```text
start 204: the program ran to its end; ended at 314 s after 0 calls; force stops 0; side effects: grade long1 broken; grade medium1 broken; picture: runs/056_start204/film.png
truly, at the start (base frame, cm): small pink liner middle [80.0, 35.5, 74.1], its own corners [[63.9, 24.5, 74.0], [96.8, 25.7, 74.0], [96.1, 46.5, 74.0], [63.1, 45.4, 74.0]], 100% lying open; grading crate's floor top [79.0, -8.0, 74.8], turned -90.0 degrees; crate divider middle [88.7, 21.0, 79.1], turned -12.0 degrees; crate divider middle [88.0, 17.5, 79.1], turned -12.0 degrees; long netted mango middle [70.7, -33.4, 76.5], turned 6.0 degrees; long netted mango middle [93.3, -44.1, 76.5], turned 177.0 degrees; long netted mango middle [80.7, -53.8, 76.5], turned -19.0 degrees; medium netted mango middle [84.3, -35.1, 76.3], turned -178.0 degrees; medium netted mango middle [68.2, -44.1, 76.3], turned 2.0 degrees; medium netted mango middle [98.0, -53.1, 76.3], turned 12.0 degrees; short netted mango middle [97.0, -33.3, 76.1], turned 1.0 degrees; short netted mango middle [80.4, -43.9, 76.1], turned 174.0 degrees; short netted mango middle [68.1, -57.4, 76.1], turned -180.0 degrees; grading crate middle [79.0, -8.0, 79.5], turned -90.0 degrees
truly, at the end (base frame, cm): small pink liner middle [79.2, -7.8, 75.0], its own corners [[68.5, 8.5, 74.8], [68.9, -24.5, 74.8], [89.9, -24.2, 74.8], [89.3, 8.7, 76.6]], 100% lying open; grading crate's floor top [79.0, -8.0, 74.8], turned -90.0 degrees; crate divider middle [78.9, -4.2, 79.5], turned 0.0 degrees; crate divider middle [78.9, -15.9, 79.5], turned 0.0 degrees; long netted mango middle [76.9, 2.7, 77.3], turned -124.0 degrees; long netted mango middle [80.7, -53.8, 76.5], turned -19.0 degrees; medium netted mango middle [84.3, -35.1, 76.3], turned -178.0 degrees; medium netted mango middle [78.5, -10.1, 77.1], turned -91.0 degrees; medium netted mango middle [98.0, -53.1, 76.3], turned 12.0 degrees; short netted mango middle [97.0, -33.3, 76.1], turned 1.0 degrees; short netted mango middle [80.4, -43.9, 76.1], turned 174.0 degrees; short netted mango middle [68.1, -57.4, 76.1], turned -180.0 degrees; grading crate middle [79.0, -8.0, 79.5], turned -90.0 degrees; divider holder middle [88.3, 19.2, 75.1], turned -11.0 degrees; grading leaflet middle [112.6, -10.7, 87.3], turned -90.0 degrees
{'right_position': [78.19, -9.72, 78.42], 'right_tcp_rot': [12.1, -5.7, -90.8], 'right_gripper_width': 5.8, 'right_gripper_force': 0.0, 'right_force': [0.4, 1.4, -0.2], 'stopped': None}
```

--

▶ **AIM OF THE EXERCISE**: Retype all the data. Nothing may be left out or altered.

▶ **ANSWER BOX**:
```text
start 204: the program ran to its end; ended at 314 s after 0 calls; force stops 0; side effects: grade long1 broken; grade medium1 broken; picture: runs/056_start204/film.png
truly, at the start (base frame, cm): small pink liner middle [80.0, 35.5, 74.1], its own corners [[63.9, 24.5, 74.0], [96.8, 25.7, 74.0], [96.1, 46.5, 74.0], [63.1, 45.4, 74.0]], 100% lying open; grading crate's floor top [79.0, -8.0, 74.8], turned -90.0 degrees; crate divider middle [88.7, 21.0, 79.1], turned -12.0 degrees; crate divider middle [88.0, 17.5, 79.1], turned -12.0 degrees; long netted mango middle [70.7, -33.4, 76.5], turned 6.0 degrees; long netted mango middle [93.3, -44.1, 76.5], turned 177.0 degrees; long netted mango middle [80.7, -53.8, 76.5], turned -19.0 degrees; medium netted mango middle [84.3, -35.1, 76.3], turned -178.0 degrees; medium netted mango middle [68.2, -44.1, 76.3], turned 2.0 degrees; medium netted mango middle [98.0, -53.1, 76.3], turned 12.0 degrees; short netted mango middle [97.0, -33.3, 76.1], turned 1.0 degrees; short netted mango middle [80.4, -43.9, 76.1], turned 174.0 degrees; short netted mango middle [68.1, -57.4, 76.1], turned -180.0 degrees; grading crate middle [79.0, -8.0, 79.5], turned -90.0 degrees
truly, at the end (base frame, cm): small pink liner middle [79.2, -7.8, 75.0], its own corners [[68.5, 8.5, 74.8], [68.9, -24.5, 74.8], [89.9, -24.2, 74.8], [89.3, 8.7, 76.6]], 100% lying open; grading crate's floor top [79.0, -8.0, 74.8], turned -90.0 degrees; crate divider middle [78.9, -4.2, 79.5], turned 0.0 degrees; crate divider middle [78.9, -15.9, 79.5], turned 0.0 degrees; long netted mango middle [76.9, 2.7, 77.3], turned -124.0 degrees; long netted mango middle [80.7, -53.8, 76.5], turned -19.0 degrees; medium netted mango middle [84.3, -35.1, 76.3], turned -178.0 degrees; medium netted mango middle [78.5, -10.1, 77.1], turned -91.0 degrees; medium netted mango middle [98.0, -53.1, 76.3], turned 12.0 degrees; short netted mango middle [97.0, -33.3, 76.1], turned 1.0 degrees; short netted mango middle [80.4, -43.9, 76.1], turned 174.0 degrees; short netted mango middle [68.1, -57.4, 76.1], turned -180.0 degrees; grading crate middle [79.0, -8.0, 79.5], turned -90.0 degrees; divider holder middle [88.3, 19.2, 75.1], turned -11.0 degrees; grading leaflet middle [112.6, -10.7, 87.3], turned -90.0 degrees
{'right_position': [78.19, -9.72, 78.42], 'right_tcp_rot': [12.1, -5.7, -90.8], 'right_gripper_width': 5.8, 'right_gripper_force': 0.0, 'right_force': [0.4, 1.4, -0.2], 'stopped': None}
```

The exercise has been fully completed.